Sewaktu kelas 12, saya diletakkan dikelas yang sama dengan Falin, 12 IPA 1 
dan selama di 12 IPA 1 itulah saya menemukan how keen Falin is *sometimes terlalu keen sampai jadi reckless*  

One day, Falin kena operasi appendix *iya so keren bahasanya* dia nggak masuk sampai lama banget.
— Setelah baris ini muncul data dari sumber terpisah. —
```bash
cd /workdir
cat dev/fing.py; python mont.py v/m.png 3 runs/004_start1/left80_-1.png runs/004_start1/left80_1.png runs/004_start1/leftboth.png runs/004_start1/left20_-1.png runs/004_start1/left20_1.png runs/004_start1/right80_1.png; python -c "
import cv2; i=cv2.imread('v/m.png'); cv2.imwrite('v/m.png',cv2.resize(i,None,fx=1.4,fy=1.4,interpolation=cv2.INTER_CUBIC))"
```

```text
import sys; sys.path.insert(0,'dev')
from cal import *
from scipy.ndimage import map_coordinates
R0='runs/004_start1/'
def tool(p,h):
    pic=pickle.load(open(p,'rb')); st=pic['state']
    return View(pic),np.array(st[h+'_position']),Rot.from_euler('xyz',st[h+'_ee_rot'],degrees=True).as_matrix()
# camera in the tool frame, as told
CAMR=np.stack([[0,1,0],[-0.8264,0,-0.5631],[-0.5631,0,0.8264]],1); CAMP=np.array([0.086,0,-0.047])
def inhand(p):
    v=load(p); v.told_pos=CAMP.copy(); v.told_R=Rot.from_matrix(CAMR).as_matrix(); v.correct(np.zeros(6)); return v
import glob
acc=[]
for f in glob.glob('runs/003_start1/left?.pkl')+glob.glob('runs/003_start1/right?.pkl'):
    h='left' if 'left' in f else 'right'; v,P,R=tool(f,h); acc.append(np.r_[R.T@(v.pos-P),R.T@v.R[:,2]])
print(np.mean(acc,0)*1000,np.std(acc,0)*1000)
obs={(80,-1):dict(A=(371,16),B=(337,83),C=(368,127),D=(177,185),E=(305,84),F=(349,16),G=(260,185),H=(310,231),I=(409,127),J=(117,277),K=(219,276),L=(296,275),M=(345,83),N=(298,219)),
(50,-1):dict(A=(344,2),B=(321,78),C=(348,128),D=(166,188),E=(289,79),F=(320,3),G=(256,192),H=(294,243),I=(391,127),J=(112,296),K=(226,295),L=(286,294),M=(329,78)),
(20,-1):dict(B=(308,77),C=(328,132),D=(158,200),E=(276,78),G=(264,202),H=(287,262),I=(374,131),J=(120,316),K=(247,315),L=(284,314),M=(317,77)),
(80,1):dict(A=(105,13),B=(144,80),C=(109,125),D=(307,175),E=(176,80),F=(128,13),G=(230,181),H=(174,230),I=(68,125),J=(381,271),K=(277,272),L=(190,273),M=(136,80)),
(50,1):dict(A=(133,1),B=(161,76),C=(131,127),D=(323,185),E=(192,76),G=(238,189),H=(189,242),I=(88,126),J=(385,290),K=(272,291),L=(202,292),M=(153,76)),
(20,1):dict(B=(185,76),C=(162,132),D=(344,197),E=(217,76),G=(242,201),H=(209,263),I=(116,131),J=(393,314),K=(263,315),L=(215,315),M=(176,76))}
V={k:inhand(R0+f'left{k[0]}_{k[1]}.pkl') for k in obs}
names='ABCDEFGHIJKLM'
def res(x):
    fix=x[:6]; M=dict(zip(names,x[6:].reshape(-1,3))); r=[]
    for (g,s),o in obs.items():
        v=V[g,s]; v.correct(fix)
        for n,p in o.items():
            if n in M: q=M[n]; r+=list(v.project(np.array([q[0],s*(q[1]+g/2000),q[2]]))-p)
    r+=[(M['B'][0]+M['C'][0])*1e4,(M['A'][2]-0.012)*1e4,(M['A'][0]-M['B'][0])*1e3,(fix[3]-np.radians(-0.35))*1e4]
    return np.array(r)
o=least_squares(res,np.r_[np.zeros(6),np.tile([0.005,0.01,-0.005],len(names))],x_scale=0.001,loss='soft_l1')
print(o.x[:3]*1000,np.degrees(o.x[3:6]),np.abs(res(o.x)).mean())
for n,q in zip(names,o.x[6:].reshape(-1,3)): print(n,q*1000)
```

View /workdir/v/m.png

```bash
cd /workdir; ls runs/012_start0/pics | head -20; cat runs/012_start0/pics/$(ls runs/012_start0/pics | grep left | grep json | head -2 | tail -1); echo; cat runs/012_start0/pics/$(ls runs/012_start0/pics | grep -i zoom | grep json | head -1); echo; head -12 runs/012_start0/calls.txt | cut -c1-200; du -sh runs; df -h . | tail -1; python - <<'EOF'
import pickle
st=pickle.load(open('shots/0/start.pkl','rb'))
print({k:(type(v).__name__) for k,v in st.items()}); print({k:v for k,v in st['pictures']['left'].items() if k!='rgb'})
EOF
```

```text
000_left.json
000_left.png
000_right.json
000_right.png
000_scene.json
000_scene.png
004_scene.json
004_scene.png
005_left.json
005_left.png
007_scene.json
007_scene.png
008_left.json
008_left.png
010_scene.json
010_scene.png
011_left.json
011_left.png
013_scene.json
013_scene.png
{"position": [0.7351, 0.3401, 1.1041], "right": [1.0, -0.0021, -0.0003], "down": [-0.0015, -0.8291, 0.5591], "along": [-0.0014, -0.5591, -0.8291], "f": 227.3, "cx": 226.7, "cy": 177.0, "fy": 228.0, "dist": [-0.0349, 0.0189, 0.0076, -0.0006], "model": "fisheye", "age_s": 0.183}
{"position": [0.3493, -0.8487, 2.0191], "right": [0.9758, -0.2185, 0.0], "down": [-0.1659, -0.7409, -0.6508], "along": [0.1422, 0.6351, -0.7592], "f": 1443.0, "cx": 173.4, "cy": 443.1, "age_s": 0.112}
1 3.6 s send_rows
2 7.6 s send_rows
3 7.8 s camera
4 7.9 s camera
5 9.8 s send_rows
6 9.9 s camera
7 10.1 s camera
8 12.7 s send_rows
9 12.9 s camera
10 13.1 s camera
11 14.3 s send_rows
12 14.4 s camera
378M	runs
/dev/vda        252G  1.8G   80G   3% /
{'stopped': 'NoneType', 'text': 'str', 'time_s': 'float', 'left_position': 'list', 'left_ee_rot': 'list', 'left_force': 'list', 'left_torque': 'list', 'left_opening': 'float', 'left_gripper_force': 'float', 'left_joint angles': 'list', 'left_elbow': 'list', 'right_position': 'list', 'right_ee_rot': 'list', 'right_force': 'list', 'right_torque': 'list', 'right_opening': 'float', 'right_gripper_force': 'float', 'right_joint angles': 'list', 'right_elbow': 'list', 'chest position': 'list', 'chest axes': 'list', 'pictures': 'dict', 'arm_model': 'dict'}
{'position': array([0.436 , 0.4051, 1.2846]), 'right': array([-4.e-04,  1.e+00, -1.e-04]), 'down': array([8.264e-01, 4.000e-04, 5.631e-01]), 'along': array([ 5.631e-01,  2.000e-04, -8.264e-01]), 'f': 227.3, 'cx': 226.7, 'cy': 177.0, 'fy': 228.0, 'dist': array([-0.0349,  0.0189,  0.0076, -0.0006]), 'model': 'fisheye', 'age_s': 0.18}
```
Then when she showed up in school, I didn't expected her to showed up this fast and more, I didn't expected she will climb the stairs to the fifth floor on her first day at school after surgery ! 


Sebelumnya saya pernah ber-experience dengan orang - orang yang kena surgery yang sama seperti Falin, dan mereka tidak pernah showed up that fast at school, dan mereka juga tidak pernah naik tangga ke lantai 5. Bahkan naik tangga ke lantai 3 aja kadang - kadang udah susah sampai harus merangkak naik *eya lebay* 
dan from what I heard, emang katanya kalau habis operasi usus buntu itu nggak boleh banyak gerak dan dipikir - pikir juga emang posisi usus buntu itu strategis, deket kaki deket upper half -,- 
Ya ricuhlah saya saat tau Fain mau naik ke lantai 5 karena memang kita ada kelas di lantai 5. Dia naik pelan - pelan dan sabar -,- padahal teh bilang aja gitu ya dia teh habis operasi, pasti kita switch kelas. -,- 
This kid is strong. keen. 
and she amazed me. 
karena saya dulu suka nggak masuk sekolah cuma gara2 pusing dan males 



She also had wish to study abroad. And unlike me, she dig so many informations -- sampai - sampai nyari informasi dari ujung bandung ke ujung bandung lagi -eya- sampai - sampai dia nyeret saya ke sebuah seminar tentang
 sekolah di luar negeri *dan setengah maksa* untuk ikut ke seminar - seminar sekolah di luar negeri lainnya yang akan datang (but in the end we only attended one seminar, though T_T)

When almost all of us failed the test, she is one of us that standing still, as bright as usual and emphasizing her other plan : Kampung Inggris. 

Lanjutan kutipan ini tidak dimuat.